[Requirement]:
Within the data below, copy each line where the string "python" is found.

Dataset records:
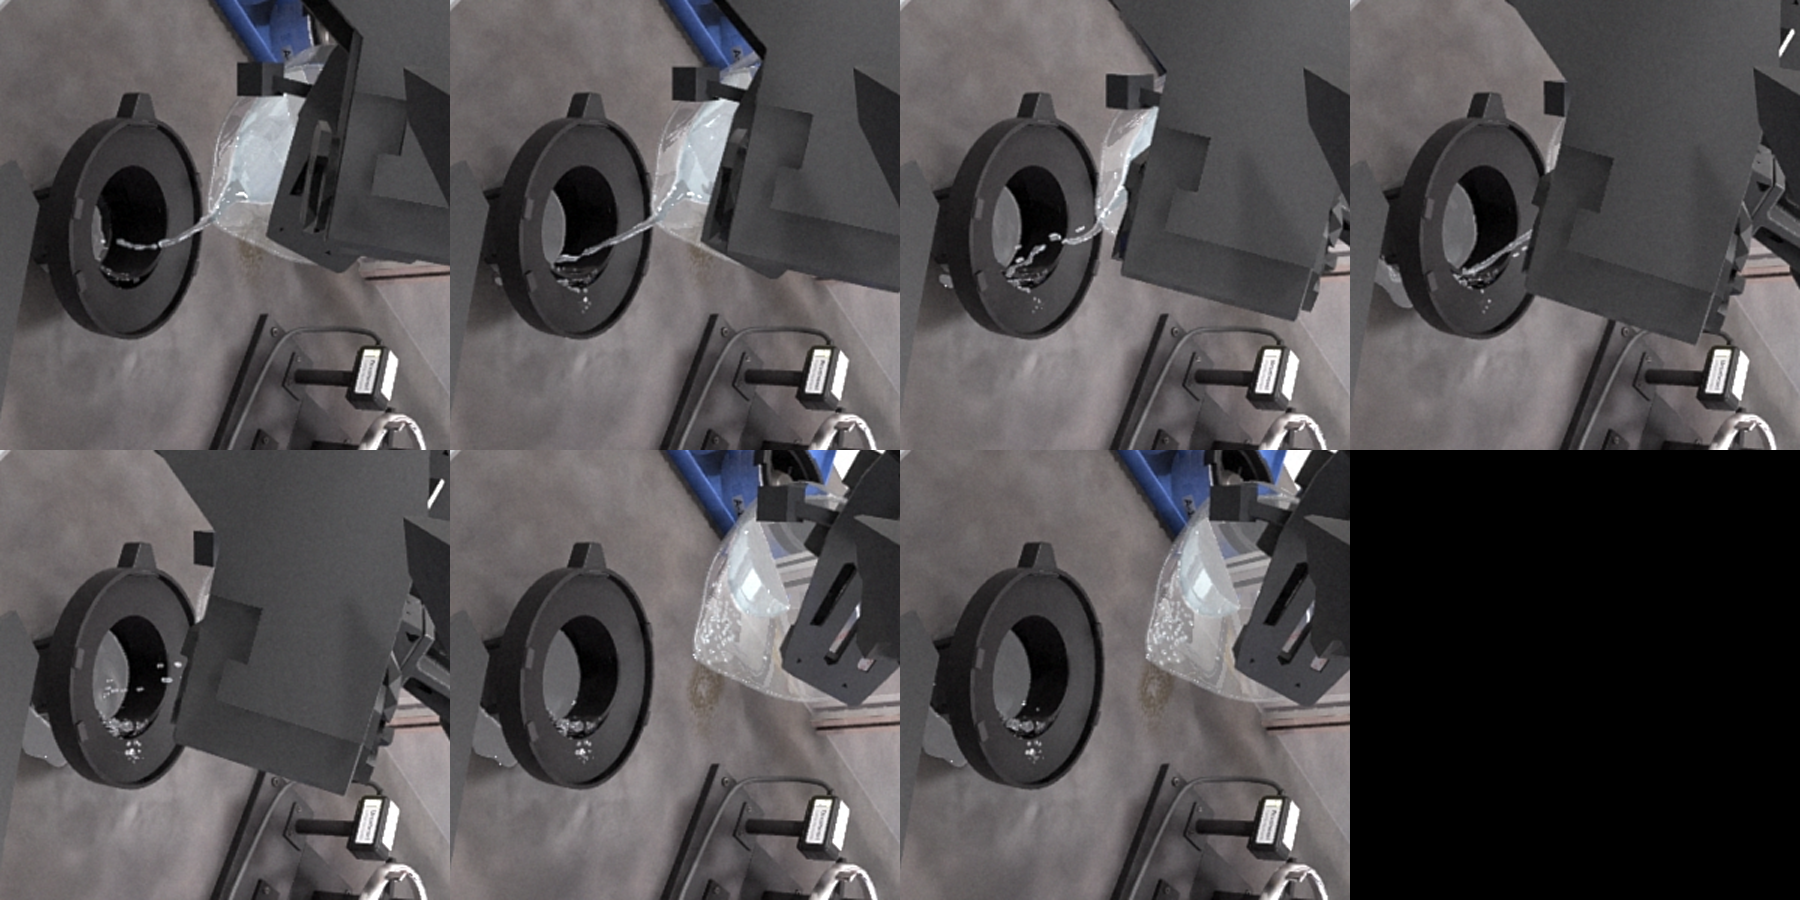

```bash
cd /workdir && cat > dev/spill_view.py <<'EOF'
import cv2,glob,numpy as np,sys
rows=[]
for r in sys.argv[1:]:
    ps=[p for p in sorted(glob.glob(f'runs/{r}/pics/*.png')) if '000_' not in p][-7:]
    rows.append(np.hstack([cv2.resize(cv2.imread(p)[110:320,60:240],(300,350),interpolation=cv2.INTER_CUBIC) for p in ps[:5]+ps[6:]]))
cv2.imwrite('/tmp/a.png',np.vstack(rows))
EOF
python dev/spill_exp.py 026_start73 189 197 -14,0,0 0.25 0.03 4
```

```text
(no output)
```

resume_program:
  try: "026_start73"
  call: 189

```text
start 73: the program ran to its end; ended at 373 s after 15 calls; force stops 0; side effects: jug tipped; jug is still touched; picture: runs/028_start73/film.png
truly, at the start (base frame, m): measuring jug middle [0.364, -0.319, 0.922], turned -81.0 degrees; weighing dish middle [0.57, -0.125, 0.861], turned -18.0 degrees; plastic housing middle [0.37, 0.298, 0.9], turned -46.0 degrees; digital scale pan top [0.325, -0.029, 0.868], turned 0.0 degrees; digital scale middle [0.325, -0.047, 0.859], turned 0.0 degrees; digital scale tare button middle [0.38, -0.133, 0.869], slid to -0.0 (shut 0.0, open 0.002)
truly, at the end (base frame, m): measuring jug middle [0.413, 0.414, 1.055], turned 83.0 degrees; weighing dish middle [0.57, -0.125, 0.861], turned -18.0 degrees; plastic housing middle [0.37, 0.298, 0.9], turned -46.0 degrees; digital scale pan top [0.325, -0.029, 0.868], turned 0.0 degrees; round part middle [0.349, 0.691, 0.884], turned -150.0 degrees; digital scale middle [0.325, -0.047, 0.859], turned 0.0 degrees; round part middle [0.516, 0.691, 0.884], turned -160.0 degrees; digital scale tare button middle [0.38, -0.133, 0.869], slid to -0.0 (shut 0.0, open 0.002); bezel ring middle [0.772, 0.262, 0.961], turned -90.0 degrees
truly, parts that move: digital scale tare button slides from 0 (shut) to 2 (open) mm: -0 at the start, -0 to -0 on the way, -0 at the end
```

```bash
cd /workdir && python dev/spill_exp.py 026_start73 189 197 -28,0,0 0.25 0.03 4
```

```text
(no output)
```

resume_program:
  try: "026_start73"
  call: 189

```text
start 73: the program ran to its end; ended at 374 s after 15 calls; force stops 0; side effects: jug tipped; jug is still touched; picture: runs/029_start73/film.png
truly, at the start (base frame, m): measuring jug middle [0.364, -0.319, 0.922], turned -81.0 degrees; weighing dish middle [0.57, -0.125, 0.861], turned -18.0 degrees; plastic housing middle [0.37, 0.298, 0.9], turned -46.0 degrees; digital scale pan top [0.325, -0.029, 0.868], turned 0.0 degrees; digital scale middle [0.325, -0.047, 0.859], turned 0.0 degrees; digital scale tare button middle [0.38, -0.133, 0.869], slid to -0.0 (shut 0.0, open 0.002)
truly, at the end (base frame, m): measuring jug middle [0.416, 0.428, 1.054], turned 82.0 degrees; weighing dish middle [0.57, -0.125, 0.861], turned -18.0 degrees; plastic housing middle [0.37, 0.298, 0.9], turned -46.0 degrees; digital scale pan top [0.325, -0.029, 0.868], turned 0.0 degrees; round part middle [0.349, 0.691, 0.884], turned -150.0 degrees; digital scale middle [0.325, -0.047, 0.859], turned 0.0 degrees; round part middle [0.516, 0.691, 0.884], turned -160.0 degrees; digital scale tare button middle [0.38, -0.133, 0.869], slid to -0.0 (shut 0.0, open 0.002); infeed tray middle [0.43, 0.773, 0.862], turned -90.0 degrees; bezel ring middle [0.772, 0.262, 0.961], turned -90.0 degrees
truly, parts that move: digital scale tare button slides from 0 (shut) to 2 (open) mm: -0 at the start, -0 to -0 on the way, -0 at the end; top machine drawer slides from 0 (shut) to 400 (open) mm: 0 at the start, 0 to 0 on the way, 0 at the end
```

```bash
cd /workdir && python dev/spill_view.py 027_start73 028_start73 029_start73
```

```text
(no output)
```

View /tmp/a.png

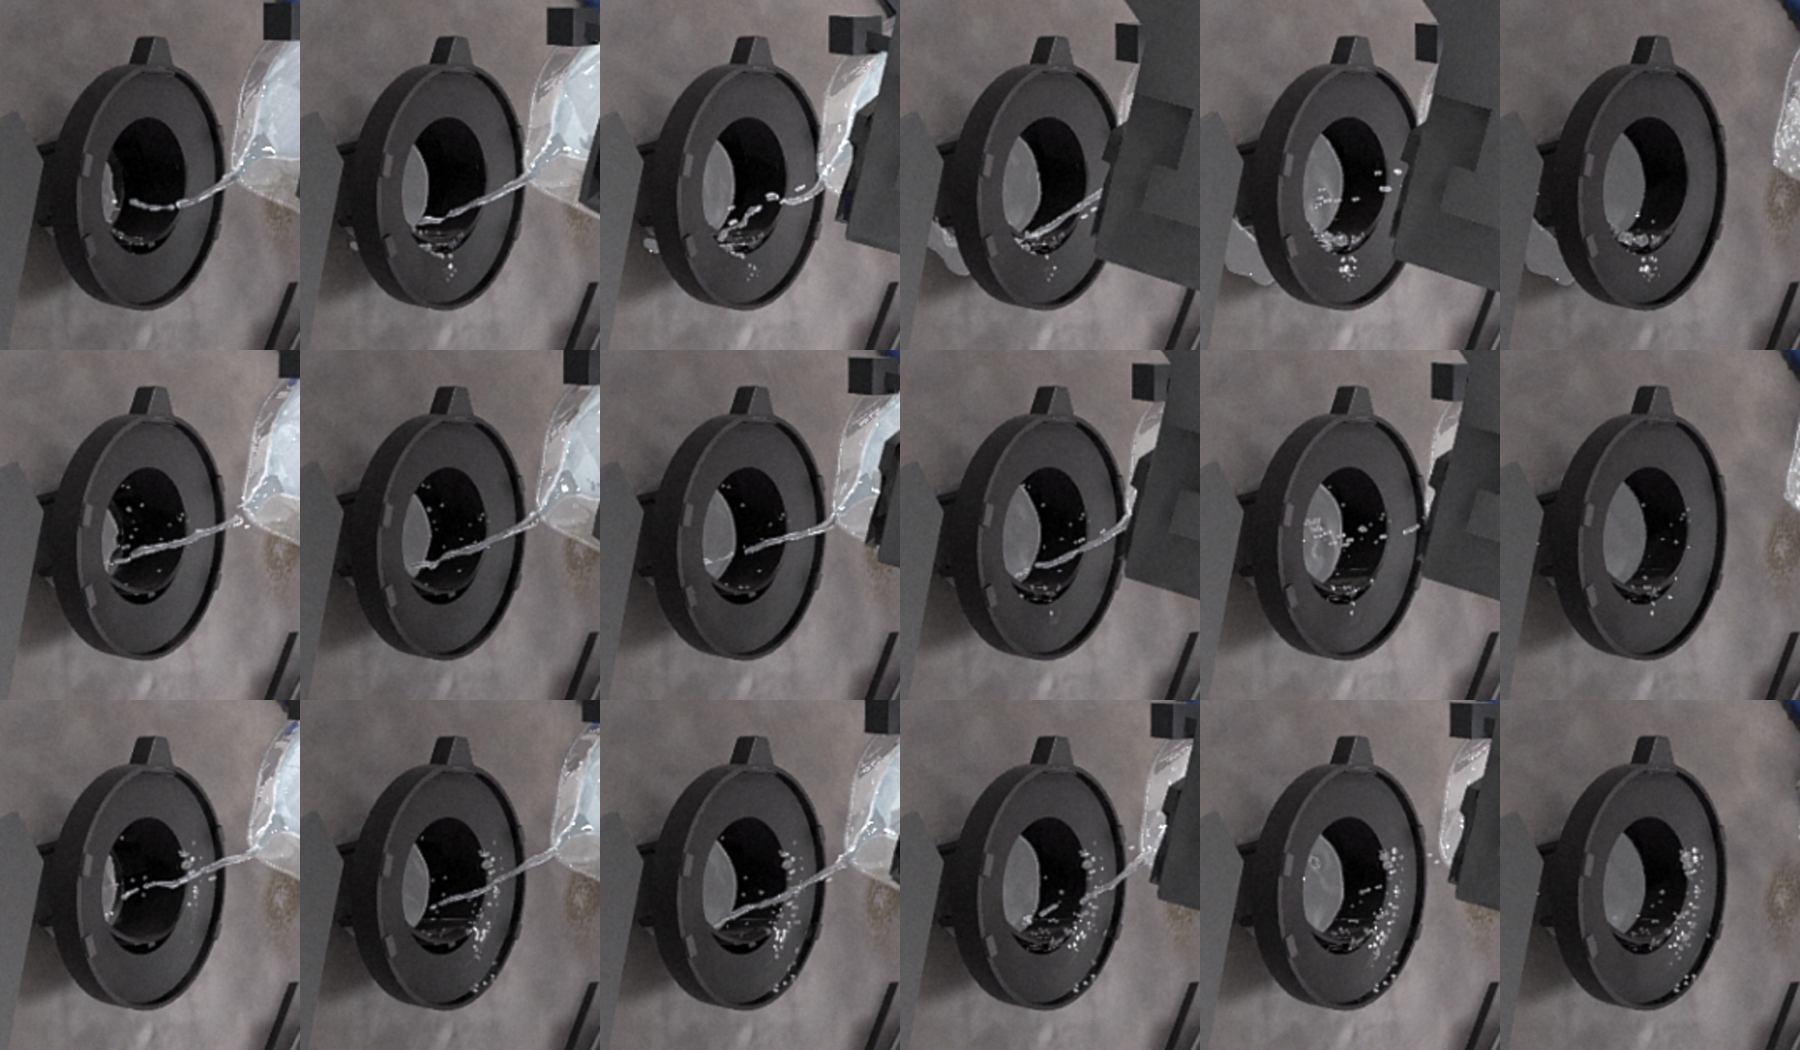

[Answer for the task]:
python dev/spill_exp.py 026_start73 189 197 -14,0,0 0.25 0.03 4
cd /workdir && python dev/spill_exp.py 026_start73 189 197 -28,0,0 0.25 0.03 4
cd /workdir && python dev/spill_view.py 027_start73 028_start73 029_start73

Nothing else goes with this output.